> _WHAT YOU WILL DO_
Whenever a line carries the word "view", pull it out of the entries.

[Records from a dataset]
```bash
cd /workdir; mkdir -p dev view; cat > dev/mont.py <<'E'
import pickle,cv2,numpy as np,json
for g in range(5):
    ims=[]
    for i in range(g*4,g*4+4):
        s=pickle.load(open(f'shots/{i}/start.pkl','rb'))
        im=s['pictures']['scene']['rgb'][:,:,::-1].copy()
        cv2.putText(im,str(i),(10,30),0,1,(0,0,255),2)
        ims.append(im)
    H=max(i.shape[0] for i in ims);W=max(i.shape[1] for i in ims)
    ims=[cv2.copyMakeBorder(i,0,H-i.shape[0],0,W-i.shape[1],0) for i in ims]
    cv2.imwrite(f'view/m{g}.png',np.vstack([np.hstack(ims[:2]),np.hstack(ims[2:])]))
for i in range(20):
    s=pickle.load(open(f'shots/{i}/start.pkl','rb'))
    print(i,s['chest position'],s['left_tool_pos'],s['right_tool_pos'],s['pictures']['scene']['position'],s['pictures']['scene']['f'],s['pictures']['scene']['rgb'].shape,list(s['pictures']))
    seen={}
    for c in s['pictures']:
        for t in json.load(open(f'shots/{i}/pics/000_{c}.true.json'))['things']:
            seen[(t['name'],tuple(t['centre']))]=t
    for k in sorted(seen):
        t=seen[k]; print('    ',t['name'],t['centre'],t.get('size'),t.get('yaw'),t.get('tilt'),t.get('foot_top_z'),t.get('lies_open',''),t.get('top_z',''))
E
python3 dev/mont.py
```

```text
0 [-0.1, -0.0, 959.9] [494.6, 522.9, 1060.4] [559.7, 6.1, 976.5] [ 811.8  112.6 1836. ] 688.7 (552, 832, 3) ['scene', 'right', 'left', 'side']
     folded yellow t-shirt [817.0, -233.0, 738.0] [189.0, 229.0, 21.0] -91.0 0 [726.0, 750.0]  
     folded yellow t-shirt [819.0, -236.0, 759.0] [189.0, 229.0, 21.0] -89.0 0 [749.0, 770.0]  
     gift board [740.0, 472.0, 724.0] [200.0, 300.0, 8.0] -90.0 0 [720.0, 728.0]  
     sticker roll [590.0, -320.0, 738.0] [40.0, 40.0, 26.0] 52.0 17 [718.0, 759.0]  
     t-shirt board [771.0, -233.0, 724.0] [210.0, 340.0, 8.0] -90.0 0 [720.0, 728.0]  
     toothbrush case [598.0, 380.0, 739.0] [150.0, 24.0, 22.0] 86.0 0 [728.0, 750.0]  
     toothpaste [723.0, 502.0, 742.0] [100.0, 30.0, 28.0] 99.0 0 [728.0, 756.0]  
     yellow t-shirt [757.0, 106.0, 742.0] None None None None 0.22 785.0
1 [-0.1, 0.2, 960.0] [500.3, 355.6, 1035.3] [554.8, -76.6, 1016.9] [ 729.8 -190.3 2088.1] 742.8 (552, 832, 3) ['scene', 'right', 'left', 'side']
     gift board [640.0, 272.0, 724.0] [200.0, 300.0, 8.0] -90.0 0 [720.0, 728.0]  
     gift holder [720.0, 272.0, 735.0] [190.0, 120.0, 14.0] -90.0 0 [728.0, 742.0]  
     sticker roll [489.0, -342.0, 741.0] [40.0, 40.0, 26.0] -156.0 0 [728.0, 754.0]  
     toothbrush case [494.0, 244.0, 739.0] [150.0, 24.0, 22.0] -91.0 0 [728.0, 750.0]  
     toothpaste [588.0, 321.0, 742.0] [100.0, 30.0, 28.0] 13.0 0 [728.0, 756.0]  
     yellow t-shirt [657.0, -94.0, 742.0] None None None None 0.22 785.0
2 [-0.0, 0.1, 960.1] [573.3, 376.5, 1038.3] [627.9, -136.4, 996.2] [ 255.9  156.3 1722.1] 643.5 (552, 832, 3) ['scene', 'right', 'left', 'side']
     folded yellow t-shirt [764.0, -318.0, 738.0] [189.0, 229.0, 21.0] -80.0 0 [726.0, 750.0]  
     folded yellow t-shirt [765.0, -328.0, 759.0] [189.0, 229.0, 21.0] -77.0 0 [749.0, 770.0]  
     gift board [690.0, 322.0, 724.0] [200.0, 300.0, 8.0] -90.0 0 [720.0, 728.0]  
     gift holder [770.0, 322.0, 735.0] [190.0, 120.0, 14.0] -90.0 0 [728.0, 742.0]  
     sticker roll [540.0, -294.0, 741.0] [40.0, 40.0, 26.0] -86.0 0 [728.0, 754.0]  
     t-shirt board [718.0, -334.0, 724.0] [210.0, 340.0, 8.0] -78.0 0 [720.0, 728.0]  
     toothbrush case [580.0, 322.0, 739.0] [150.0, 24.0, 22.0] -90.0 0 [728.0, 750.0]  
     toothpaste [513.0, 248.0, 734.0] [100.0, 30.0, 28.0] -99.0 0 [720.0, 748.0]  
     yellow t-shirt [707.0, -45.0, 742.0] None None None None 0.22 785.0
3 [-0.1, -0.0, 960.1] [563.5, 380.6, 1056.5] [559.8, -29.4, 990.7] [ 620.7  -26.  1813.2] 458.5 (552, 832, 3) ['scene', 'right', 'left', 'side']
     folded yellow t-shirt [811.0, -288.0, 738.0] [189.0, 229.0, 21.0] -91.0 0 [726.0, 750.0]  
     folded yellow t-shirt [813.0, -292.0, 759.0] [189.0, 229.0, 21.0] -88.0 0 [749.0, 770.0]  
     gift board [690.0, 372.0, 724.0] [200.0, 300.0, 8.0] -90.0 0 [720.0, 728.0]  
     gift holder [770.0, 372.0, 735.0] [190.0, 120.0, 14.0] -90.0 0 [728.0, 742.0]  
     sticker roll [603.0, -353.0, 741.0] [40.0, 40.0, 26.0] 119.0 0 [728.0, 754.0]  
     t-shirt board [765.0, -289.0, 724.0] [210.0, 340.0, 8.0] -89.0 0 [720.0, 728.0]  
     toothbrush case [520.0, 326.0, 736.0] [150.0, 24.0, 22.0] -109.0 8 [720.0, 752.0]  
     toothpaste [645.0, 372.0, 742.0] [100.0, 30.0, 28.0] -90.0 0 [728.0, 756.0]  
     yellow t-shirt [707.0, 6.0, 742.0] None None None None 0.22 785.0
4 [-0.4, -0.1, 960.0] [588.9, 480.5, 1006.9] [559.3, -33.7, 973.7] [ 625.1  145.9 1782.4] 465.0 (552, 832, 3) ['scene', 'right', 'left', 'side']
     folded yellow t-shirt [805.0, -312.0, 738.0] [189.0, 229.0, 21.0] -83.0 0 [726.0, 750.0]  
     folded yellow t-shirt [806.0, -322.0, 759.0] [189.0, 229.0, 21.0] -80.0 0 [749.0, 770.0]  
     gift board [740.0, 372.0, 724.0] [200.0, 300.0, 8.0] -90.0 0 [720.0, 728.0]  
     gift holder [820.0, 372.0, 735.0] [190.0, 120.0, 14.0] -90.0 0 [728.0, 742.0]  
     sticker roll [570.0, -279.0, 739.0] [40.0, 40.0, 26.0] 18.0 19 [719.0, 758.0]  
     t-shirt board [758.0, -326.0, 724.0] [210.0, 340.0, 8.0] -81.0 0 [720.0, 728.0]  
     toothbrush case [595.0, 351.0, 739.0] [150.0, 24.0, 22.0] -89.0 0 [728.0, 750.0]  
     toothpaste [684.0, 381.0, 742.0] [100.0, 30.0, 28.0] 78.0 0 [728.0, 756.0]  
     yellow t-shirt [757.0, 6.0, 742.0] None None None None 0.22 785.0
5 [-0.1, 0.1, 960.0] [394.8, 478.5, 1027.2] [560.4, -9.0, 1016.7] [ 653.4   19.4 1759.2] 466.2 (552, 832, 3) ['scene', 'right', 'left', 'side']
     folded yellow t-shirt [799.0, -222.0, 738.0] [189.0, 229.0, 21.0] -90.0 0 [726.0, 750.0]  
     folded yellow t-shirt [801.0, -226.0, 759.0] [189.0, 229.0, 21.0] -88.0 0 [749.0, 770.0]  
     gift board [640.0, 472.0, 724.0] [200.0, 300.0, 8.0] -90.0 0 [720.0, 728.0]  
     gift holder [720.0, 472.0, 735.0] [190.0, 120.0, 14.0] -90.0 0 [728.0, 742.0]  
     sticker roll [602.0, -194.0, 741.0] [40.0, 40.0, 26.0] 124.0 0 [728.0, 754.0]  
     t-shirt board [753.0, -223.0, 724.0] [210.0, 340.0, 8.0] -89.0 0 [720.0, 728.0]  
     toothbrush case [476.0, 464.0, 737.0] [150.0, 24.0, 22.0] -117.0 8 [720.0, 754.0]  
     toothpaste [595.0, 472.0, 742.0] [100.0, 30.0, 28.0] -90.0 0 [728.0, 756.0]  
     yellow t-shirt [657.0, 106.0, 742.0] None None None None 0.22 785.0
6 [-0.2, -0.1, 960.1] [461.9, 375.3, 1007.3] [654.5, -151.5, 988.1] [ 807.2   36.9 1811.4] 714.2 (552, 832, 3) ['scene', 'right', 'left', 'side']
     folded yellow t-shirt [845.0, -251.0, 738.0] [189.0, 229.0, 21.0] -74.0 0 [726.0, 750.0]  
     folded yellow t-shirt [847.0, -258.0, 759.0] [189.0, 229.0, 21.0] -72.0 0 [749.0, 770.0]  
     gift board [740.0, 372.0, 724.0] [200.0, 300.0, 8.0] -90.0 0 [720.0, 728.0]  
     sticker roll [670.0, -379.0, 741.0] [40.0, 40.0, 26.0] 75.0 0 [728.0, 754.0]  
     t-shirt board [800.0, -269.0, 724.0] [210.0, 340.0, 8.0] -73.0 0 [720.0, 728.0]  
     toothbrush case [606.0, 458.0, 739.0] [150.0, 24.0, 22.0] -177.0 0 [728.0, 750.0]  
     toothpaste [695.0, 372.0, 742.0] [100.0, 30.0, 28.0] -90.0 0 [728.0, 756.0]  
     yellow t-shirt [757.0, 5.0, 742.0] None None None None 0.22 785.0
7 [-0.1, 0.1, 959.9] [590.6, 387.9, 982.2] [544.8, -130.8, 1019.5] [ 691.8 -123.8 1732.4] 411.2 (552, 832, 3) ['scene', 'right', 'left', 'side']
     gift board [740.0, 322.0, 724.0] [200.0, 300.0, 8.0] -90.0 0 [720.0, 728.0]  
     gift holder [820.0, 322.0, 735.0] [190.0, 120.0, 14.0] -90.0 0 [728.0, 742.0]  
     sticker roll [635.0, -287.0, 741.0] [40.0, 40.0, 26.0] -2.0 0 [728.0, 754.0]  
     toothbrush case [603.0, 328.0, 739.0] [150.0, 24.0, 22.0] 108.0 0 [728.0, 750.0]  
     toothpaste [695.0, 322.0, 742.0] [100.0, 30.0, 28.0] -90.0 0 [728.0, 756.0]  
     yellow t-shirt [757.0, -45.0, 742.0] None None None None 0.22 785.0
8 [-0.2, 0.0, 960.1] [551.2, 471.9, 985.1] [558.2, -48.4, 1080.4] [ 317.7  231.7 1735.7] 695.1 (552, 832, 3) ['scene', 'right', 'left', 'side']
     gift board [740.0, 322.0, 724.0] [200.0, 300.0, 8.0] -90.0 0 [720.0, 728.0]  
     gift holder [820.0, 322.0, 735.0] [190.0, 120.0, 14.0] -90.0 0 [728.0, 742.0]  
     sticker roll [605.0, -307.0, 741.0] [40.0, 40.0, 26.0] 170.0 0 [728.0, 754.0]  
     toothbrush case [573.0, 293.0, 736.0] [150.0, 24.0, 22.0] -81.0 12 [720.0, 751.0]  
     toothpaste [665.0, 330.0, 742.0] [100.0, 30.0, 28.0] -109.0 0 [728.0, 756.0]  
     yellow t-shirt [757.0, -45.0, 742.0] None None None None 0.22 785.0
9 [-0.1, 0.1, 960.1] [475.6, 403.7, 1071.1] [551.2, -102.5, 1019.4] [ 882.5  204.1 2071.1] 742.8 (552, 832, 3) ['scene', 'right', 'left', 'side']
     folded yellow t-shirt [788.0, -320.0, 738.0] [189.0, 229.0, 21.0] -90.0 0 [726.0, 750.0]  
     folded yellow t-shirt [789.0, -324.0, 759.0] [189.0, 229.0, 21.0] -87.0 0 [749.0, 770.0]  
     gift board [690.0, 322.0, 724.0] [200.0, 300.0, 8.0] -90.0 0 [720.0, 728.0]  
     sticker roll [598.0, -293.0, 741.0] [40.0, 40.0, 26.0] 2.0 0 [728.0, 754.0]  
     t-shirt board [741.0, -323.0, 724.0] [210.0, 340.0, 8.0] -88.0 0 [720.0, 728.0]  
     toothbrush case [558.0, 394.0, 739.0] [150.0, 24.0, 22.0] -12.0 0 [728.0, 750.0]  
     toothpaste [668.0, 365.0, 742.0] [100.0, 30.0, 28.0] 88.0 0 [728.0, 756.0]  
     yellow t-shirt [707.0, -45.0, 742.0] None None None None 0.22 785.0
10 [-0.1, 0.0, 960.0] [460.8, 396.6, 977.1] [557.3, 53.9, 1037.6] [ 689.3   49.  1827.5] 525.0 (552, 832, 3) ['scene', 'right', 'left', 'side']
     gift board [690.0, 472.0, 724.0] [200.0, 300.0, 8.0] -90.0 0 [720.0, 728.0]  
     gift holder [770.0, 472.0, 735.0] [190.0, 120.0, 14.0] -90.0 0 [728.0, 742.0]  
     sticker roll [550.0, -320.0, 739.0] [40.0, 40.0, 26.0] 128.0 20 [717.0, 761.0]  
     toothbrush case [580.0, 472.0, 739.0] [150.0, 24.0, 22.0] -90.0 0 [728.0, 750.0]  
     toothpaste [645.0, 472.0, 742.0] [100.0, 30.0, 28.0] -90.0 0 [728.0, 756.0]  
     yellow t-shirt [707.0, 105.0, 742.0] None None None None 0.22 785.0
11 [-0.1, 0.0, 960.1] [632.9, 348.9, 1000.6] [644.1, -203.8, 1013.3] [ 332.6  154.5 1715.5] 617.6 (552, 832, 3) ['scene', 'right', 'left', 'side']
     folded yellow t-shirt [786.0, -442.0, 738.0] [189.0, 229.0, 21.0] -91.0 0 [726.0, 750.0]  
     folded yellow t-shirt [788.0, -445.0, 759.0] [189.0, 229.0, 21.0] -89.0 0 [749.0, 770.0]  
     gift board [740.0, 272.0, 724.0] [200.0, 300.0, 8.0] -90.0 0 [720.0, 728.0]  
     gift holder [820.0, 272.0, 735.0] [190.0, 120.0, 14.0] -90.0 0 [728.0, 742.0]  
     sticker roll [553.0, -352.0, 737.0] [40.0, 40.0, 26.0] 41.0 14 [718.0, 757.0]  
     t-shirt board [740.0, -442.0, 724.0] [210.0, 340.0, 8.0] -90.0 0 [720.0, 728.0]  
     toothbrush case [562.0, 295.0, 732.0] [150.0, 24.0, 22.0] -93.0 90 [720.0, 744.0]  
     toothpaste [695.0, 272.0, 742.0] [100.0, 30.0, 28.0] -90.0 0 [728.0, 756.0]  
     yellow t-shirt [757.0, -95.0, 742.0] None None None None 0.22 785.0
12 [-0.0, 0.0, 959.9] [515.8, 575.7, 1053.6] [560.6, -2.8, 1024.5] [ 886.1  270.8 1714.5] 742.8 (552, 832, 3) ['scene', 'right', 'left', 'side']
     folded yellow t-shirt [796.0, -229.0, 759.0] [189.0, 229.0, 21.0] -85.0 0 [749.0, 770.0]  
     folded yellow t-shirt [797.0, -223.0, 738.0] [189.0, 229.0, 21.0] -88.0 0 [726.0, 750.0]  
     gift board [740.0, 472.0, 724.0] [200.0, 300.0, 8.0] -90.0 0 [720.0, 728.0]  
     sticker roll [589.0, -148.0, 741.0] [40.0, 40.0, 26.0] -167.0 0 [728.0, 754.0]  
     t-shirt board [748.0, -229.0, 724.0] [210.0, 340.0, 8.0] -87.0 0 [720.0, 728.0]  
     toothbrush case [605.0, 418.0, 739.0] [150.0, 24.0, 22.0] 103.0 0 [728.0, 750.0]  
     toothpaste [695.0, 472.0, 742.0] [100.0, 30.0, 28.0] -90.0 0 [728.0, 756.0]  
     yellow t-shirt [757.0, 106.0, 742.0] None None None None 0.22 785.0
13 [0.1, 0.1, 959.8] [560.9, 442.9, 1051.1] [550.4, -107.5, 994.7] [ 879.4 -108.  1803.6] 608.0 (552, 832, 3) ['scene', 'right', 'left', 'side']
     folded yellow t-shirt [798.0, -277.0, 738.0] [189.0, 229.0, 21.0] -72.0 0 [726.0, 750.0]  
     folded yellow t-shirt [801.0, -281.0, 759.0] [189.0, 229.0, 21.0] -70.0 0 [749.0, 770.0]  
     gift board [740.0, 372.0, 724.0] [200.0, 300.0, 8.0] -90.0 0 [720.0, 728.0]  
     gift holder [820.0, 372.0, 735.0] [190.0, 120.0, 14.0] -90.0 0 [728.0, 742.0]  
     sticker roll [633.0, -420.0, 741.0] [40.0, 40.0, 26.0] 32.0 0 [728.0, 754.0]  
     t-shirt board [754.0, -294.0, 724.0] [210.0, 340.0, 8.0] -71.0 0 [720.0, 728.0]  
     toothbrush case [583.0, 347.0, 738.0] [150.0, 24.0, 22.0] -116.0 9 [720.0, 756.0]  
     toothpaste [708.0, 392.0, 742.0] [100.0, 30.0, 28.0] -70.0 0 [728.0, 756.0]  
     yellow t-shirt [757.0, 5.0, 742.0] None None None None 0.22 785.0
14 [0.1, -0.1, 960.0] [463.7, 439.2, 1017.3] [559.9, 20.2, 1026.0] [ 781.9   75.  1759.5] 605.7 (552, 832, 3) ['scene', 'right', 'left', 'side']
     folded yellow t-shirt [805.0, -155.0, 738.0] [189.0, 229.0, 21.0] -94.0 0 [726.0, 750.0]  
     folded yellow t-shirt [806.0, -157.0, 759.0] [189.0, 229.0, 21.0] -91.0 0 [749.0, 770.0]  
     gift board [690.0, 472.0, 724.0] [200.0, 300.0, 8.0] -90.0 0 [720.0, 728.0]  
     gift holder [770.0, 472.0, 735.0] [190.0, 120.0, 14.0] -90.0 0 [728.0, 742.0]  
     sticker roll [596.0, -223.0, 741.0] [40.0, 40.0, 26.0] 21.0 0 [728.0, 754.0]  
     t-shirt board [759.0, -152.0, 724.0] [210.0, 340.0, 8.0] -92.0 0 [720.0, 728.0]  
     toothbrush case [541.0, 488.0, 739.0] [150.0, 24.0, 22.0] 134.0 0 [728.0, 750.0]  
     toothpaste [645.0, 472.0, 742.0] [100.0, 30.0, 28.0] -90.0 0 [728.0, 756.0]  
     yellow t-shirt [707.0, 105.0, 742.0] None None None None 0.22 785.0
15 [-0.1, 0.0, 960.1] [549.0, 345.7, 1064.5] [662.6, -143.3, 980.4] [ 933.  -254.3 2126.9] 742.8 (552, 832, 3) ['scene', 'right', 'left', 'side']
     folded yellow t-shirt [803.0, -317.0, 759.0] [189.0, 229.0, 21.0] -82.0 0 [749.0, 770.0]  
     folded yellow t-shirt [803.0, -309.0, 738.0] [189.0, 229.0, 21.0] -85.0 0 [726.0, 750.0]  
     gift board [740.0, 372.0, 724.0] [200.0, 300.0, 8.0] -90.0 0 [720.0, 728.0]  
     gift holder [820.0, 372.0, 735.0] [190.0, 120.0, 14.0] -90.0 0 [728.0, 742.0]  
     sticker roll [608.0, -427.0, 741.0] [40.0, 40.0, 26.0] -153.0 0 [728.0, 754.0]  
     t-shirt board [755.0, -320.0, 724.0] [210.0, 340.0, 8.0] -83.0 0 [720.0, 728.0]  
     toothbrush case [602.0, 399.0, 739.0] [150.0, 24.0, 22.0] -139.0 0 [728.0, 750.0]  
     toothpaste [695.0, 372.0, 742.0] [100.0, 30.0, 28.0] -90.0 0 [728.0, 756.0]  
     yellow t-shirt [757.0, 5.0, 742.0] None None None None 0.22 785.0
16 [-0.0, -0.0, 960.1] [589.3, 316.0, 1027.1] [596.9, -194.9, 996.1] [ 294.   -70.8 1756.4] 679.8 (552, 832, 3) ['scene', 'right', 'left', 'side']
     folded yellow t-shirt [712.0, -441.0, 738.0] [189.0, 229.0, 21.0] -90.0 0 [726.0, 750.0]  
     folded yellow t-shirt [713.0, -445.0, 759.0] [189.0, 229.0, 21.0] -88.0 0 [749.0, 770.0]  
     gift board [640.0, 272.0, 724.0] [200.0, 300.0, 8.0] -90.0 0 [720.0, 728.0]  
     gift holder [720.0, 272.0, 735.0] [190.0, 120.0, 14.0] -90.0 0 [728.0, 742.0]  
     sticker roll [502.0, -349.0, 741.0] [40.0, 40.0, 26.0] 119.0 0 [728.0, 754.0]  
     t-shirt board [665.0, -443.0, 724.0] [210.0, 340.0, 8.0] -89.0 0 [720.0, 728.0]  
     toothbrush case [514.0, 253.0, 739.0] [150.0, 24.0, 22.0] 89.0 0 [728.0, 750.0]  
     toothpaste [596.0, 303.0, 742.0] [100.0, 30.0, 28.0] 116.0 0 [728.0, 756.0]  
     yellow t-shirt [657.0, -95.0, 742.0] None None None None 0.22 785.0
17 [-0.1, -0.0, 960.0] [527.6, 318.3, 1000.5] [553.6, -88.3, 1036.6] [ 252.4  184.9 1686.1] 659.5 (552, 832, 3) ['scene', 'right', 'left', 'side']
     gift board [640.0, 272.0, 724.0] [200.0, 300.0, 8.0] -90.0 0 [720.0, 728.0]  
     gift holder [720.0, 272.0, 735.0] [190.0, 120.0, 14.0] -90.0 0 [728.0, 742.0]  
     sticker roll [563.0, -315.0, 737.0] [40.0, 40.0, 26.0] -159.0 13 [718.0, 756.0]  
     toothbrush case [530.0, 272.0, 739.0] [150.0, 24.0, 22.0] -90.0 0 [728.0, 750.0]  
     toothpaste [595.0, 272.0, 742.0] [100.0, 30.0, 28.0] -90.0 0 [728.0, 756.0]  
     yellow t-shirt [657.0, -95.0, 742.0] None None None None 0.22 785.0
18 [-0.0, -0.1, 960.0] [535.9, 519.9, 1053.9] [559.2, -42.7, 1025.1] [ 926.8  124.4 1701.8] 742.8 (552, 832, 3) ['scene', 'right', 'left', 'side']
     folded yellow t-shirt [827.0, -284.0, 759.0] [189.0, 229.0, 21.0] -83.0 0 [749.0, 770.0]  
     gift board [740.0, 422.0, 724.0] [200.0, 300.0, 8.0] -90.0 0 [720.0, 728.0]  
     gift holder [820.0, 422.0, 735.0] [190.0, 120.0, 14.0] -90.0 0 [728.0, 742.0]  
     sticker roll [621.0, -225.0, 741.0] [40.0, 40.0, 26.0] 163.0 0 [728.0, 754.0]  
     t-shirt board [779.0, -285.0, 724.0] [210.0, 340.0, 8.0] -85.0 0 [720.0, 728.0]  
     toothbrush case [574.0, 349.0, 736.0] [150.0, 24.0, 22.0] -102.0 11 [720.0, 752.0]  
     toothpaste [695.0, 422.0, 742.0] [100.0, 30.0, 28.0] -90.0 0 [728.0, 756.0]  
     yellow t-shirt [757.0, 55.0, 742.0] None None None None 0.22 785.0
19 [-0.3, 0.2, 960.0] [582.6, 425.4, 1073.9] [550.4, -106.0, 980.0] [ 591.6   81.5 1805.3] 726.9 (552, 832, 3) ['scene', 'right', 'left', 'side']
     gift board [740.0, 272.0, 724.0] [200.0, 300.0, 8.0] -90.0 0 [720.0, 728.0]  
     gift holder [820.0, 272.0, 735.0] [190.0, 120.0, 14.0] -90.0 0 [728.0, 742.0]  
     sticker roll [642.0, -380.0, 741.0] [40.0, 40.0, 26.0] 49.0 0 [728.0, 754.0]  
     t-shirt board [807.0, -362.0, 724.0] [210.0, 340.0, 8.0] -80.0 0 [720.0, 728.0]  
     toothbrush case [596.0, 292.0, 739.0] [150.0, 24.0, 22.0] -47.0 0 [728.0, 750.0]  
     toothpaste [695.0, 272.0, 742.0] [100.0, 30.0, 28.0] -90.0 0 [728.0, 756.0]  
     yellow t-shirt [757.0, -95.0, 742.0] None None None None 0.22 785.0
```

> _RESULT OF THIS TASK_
cd /workdir; mkdir -p dev view; cat > dev/mont.py <<'E'
    cv2.imwrite(f'view/m{g}.png',np.vstack([np.hstack(ims[:2]),np.hstack(ims[2:])]))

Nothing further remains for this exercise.